Le résultat? Même un utilisateur lâche de Facebook comme moi, qui clique rarement sur les publicités numériques, peut voir ses informations personnelles exposées à un grand nombre d'annonceurs. Ce n'est pas tout à fait une surprise, mais voir dans mon fichier Facebook la liste des marques inconnues avec mes coordonnées a été une confrontation avec la réalité. J'ai même essayé de contacter certains de ces annonceurs, comme Very Important Puppets, une entreprise de jouets, pour leur demander ce qu'ils faisaient de mes données. Ils n'ont pas répondu. 

Et Google ? 

Remarquez que Facebook n'est que la pointe de l'iceberg en ce qui concerne les entreprises technologiques qui collectent les données des utilisateurs en échange du service. 

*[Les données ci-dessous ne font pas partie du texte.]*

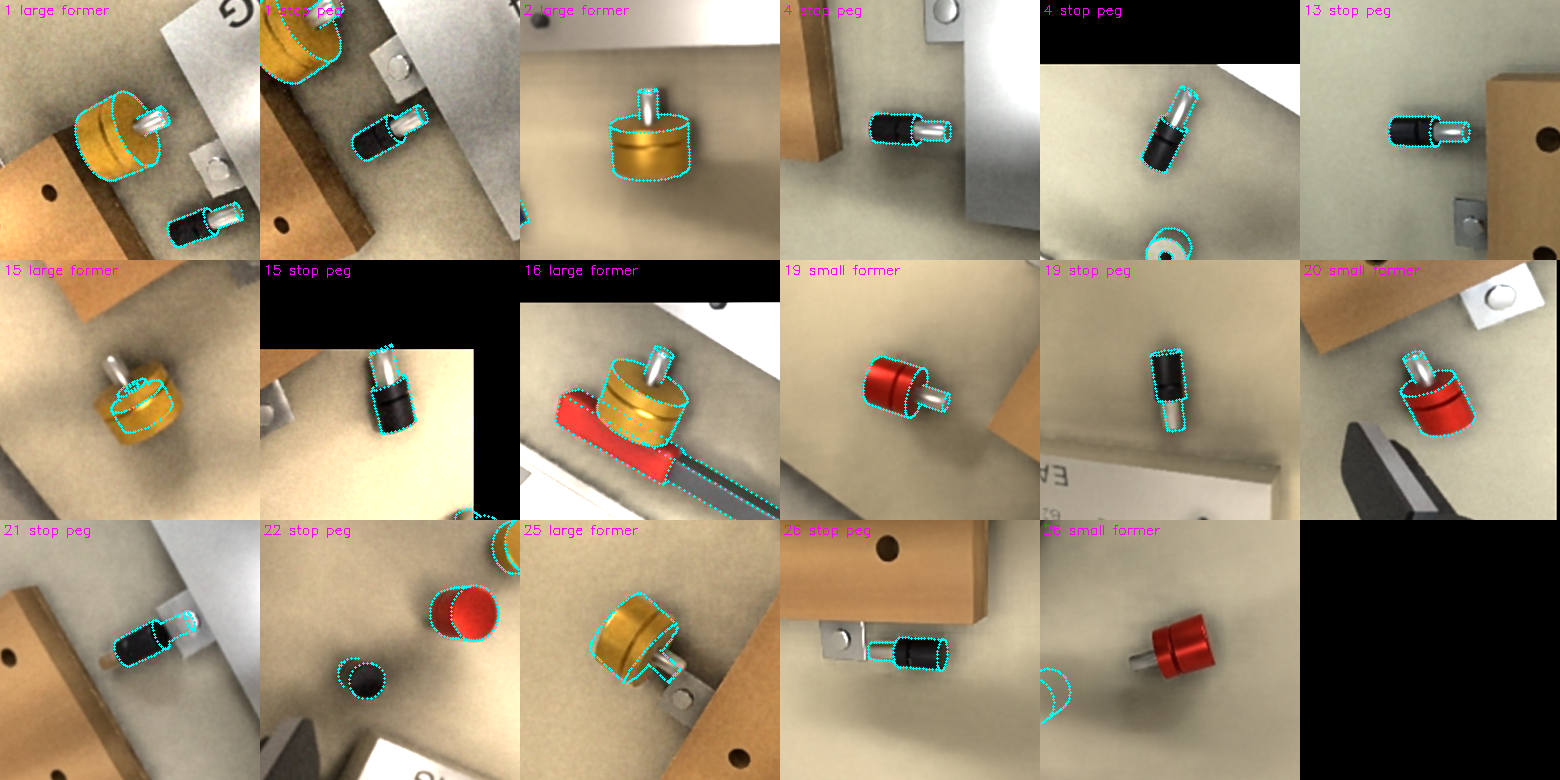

Conscient de cela, j'ai téléchargé une copie de mes données détenues par Google via un outil appelé Google Takeouts. L'ensemble de données était exponentiellement plus grand que celui de Facebook. Rien que pour mes e-mails personnels, l'archive Google avait une taille de 8 gigaoctets, assez pour contenir 2 650 heures de musique. En comparaison, les données de Facebook ne représentaient que 160 mégaoctets, soit l'équivalent d'environ XNUMX heures de musique. 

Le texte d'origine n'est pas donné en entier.